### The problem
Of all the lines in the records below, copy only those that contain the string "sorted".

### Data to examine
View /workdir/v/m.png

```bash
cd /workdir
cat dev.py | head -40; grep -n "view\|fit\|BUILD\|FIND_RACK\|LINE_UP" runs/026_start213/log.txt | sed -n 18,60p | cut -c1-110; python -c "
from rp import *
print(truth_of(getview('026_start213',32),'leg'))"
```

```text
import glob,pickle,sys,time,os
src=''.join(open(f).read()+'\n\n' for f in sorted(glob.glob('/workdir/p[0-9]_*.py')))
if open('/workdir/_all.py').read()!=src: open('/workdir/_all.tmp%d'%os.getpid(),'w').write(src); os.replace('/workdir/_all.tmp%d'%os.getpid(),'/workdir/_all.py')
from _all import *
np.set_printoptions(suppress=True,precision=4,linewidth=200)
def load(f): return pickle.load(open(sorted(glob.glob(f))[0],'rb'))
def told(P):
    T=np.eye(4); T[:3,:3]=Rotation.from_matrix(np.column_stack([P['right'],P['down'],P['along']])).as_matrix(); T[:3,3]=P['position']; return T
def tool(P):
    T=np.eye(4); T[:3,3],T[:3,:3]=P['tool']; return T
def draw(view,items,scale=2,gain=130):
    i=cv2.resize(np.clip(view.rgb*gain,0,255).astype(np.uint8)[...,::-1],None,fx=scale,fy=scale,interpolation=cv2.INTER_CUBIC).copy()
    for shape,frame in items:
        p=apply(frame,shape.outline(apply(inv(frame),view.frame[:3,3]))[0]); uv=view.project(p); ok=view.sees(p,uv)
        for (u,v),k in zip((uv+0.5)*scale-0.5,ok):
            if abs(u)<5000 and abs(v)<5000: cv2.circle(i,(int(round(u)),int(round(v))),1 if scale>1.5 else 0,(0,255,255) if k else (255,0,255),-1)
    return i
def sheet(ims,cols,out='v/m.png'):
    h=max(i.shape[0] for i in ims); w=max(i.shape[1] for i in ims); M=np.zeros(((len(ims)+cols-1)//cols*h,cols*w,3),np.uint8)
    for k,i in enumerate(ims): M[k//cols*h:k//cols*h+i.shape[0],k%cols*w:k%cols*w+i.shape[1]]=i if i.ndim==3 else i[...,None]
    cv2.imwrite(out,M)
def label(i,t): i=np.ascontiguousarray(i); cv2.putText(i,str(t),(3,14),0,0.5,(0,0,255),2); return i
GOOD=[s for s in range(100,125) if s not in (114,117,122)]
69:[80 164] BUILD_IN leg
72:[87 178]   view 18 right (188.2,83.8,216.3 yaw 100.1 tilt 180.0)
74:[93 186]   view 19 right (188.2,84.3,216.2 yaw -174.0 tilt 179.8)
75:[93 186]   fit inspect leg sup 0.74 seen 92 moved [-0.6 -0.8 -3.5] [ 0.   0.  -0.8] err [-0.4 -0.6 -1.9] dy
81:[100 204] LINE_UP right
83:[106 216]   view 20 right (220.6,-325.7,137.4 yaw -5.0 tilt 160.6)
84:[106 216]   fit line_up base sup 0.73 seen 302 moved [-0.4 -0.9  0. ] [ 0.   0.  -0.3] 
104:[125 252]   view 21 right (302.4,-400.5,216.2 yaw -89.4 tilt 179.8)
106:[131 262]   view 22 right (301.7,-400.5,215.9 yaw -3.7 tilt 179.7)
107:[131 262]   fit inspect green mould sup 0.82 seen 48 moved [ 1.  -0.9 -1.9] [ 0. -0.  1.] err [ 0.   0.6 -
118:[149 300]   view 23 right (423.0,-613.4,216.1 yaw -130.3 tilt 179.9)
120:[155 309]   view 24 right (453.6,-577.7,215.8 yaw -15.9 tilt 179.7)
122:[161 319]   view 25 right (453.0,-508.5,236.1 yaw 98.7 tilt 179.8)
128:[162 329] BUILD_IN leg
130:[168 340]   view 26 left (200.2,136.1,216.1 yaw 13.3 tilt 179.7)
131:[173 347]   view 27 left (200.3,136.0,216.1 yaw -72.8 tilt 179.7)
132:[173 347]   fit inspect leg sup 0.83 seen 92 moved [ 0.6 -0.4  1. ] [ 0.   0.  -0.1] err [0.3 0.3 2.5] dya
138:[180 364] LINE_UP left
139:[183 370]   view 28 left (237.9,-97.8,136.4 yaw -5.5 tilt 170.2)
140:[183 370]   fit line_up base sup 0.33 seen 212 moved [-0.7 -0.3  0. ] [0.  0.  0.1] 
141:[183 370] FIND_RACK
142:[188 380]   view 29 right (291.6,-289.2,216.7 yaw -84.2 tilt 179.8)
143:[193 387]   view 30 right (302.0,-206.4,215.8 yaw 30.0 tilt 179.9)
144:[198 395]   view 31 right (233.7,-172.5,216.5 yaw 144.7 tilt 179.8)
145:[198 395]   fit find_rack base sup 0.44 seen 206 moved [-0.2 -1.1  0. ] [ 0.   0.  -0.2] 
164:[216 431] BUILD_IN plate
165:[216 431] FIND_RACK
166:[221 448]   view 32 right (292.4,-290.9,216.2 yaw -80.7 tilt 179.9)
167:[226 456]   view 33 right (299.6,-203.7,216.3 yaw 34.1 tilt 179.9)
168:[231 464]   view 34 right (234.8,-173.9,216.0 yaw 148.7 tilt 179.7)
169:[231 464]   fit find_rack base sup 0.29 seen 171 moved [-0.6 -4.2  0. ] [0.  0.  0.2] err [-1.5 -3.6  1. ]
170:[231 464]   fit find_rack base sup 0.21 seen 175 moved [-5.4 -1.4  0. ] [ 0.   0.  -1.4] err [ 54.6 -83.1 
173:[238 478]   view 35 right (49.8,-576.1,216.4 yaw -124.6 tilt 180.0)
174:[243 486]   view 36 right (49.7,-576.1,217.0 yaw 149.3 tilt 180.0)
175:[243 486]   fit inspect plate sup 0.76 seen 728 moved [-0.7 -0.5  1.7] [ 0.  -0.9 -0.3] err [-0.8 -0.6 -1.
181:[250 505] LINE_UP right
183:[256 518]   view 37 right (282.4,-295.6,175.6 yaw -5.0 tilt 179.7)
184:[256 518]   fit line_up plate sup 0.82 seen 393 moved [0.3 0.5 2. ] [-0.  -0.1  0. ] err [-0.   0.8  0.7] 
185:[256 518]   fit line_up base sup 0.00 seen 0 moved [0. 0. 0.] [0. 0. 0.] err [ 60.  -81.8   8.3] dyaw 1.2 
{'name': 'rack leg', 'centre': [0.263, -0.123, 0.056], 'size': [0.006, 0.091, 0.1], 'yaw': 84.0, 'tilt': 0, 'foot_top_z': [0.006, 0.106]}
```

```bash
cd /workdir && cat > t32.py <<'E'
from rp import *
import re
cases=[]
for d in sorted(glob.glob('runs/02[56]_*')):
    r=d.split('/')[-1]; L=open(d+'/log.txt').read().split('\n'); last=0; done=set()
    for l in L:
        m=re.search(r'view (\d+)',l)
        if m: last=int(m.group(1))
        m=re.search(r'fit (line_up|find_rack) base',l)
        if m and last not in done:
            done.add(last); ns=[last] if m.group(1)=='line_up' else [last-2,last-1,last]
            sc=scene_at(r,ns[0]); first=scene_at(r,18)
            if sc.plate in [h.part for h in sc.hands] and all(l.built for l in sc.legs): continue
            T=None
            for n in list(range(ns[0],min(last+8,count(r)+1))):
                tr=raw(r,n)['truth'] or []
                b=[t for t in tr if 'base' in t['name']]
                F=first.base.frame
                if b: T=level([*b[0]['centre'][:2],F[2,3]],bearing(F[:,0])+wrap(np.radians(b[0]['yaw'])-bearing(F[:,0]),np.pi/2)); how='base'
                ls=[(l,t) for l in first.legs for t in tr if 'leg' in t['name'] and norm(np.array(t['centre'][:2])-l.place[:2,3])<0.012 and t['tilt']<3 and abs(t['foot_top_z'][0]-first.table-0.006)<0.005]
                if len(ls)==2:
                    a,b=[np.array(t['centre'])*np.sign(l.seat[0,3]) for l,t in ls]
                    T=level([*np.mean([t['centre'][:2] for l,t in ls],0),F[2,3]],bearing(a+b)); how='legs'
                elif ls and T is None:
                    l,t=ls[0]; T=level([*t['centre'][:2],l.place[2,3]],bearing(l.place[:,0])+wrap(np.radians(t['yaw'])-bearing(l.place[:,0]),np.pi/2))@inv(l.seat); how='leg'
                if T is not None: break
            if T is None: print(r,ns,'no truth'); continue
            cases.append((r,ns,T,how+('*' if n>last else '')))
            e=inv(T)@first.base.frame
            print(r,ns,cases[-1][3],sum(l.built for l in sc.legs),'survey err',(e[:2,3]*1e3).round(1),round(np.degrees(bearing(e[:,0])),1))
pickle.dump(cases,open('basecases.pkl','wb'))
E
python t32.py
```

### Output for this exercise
src=''.join(open(f).read()+'\n\n' for f in sorted(glob.glob('/workdir/p[0-9]_*.py')))
def load(f): return pickle.load(open(sorted(glob.glob(f))[0],'rb'))
for d in sorted(glob.glob('runs/02[56]_*')):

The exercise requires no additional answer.